La Grande Ville (Mahanagar) – de Satyajit Ray – 1963
La grande ville du titre, c’est Calcutta, la ville de Satyajit Ray, dont le cinéaste capte toutes les richesses, mais aussi et surtout tout ce qu’elle représente d’aliénant, tout ce qu’elle recèle de pièges et d’épreuves. Une fois qu’on a dit ça, on n’a pas dit grand-chose de la beauté de ce film qui est un peu construit sur le modèle d’Une étoile est née. A ceci près que la star sur le déclin est un mari sans histoire, et la vedette qui monte sa jeune épouse qui découvre le monde du travail…
Et à travers ces destins communs et croisés en même temps, c’est une société qui peine à sortir du patriarcat que filme Ray. Adapté d’une nouvelle publiée une quinzaine d’années plus tôt, le film est pourtant très contemporain de l’époque où il est tourné. Nous sommes donc au cœur des années 60, et le film commence en plein drame, en pleine révolution intime : Arati, jeune femme au foyer heureuse de son sort, doit se résoudre à trouver un emploi.
C’est le premier des trois films que tourne Ray avec l’actrice (sublime) Madhabi Mukherjee, avant Charulata et Le Lâche. Et l’intensité de l’actrice est centrale dans la réussite du film, la manière dont elle incarne à la fois la docilité à un mari et une belle-famille un rien conservateurs, et la découverte de la vie active et de ce que cela implique : la sociabilisation, une certaine forme de liberté, et surtout un libre-arbitre.
Ce sont les années 60, hier donc, mais l’émancipation de cette jeune femme est vécue comme un drame intime par son entourage : par les beaux-parents qui voient leur modèle bafoué, par le fils qui voit sa mère protectrice s’éloigner, et même par le mari qui voit son rôle central se déliter. Dans ce rôle plus effacé, Anil Chatterjee (que Ray avait déjà dirigé dans Trois filles), est très émouvant, dans sa manière d’incarner le lent effacement du personnage.
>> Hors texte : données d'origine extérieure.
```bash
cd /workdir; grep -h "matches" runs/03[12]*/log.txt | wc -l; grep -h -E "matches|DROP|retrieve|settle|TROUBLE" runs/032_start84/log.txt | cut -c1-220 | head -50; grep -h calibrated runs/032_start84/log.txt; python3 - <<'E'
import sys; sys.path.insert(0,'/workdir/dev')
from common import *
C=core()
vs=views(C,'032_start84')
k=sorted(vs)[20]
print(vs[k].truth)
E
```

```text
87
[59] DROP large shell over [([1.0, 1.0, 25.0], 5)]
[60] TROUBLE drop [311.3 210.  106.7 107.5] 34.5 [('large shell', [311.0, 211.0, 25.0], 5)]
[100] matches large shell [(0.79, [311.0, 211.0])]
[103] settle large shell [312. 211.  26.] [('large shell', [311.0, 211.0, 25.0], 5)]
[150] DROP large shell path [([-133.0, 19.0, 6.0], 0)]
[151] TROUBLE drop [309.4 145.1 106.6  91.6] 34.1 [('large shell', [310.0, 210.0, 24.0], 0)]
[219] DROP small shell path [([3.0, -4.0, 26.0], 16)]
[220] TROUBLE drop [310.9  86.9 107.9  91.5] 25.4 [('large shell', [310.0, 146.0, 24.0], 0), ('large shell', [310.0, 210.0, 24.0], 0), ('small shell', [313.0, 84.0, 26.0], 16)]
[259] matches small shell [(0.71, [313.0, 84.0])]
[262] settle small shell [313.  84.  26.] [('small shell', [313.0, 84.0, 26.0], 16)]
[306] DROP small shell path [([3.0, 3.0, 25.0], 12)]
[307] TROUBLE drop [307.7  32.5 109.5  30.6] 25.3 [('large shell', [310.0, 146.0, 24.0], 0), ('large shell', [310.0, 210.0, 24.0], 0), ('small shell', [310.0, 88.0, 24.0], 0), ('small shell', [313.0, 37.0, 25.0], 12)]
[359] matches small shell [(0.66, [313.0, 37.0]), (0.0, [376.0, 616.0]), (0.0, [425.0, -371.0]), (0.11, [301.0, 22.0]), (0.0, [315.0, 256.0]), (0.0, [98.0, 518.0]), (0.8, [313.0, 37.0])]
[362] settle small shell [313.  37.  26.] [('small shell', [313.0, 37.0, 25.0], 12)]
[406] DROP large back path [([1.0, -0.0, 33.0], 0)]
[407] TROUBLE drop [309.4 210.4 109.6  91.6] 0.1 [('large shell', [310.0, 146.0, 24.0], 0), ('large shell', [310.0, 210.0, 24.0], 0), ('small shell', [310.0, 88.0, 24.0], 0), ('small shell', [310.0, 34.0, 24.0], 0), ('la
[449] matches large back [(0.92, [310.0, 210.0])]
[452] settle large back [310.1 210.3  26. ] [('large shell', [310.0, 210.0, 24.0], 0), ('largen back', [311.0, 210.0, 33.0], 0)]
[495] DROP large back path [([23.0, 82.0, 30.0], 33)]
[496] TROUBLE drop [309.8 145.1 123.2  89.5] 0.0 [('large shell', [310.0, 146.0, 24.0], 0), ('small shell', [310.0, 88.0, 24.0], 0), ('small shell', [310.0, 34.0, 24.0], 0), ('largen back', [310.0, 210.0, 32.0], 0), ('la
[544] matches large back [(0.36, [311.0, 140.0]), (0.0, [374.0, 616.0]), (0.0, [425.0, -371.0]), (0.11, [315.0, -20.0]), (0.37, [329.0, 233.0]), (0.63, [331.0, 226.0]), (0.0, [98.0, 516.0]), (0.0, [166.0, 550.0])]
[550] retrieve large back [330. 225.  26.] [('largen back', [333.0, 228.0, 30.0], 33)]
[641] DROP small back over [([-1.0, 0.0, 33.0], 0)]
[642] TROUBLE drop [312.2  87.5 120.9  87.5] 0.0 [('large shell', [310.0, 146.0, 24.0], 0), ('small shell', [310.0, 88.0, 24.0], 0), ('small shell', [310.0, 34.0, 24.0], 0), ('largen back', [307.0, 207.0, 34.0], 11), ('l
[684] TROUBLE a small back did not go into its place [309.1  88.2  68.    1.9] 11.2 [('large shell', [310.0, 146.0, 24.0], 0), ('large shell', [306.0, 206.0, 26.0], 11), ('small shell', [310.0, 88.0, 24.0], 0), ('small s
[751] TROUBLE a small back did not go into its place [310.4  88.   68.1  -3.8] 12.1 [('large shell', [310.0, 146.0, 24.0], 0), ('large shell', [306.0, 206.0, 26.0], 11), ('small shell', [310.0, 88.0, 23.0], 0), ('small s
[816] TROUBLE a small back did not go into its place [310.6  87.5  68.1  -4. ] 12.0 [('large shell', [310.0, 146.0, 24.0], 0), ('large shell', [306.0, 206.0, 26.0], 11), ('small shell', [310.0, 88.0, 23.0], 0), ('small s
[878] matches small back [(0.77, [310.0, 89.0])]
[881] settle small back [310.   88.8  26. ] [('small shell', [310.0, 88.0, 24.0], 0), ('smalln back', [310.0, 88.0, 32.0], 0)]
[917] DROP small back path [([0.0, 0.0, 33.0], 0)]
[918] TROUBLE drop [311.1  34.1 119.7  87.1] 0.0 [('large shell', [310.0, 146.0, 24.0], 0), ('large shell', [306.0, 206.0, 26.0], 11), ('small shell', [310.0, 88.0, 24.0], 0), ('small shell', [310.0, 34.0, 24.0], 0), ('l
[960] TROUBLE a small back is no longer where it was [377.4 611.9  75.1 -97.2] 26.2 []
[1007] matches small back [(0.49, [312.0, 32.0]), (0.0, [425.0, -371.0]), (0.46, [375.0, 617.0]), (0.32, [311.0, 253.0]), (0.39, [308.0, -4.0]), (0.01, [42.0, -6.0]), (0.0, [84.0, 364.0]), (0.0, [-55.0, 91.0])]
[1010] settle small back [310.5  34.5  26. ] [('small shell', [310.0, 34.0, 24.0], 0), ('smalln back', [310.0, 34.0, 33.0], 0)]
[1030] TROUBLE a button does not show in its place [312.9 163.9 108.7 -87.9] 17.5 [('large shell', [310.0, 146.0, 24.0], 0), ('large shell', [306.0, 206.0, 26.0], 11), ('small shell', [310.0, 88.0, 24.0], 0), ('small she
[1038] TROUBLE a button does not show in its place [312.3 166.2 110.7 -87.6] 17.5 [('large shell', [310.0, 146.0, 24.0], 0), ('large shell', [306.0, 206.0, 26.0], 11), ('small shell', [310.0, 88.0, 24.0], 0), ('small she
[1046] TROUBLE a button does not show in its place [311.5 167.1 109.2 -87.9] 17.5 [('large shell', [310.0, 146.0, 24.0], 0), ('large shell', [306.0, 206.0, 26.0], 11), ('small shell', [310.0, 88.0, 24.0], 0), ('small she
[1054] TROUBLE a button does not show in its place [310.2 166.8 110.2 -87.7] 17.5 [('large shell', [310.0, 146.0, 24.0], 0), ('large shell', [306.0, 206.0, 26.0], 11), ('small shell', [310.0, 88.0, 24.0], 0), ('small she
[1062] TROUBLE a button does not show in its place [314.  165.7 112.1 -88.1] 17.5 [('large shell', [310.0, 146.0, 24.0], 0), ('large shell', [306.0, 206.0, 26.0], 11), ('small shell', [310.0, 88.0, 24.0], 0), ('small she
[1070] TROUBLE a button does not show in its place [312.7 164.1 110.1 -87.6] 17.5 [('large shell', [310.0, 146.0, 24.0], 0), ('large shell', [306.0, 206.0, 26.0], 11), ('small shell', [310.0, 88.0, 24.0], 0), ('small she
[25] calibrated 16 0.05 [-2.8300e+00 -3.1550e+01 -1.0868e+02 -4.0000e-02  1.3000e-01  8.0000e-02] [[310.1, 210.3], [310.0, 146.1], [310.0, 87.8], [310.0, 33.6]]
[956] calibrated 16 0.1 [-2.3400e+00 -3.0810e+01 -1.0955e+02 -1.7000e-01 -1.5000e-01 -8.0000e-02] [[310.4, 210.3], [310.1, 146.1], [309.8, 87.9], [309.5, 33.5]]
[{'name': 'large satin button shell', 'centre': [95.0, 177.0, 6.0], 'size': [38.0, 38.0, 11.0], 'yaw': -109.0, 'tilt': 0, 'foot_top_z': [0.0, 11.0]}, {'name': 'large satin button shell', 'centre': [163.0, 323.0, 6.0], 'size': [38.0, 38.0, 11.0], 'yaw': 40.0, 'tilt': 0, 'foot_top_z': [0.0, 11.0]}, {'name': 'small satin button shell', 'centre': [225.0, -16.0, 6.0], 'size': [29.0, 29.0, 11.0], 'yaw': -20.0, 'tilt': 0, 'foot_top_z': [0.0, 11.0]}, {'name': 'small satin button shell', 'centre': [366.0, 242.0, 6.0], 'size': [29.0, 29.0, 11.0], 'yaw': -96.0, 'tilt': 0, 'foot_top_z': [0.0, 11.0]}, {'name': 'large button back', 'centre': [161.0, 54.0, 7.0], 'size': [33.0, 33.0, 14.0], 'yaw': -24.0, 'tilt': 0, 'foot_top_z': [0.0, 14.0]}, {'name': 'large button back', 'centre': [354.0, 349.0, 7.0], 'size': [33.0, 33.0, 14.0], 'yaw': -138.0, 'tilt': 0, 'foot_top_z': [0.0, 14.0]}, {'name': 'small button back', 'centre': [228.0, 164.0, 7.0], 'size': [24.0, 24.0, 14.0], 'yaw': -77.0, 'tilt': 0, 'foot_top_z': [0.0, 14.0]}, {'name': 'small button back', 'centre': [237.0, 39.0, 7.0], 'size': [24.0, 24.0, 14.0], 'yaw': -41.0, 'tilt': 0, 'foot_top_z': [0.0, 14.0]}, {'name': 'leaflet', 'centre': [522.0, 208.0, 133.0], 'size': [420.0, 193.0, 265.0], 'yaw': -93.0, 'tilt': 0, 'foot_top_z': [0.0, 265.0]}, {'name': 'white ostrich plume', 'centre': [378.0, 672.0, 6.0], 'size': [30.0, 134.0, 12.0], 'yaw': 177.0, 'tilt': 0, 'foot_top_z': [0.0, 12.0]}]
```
Ray séduit aussi par la fausse simplicité de sa mise en scène, par ces escaliers et ces dédales qu’il filme comme des symboles des tourments de ses personnages. Il donne corps aux doutes et aux espoirs, et à l’incertitude, concluant son film sur une fin ouverte magnifique, résumant en une image tous les doutes et tous les espoirs possibles.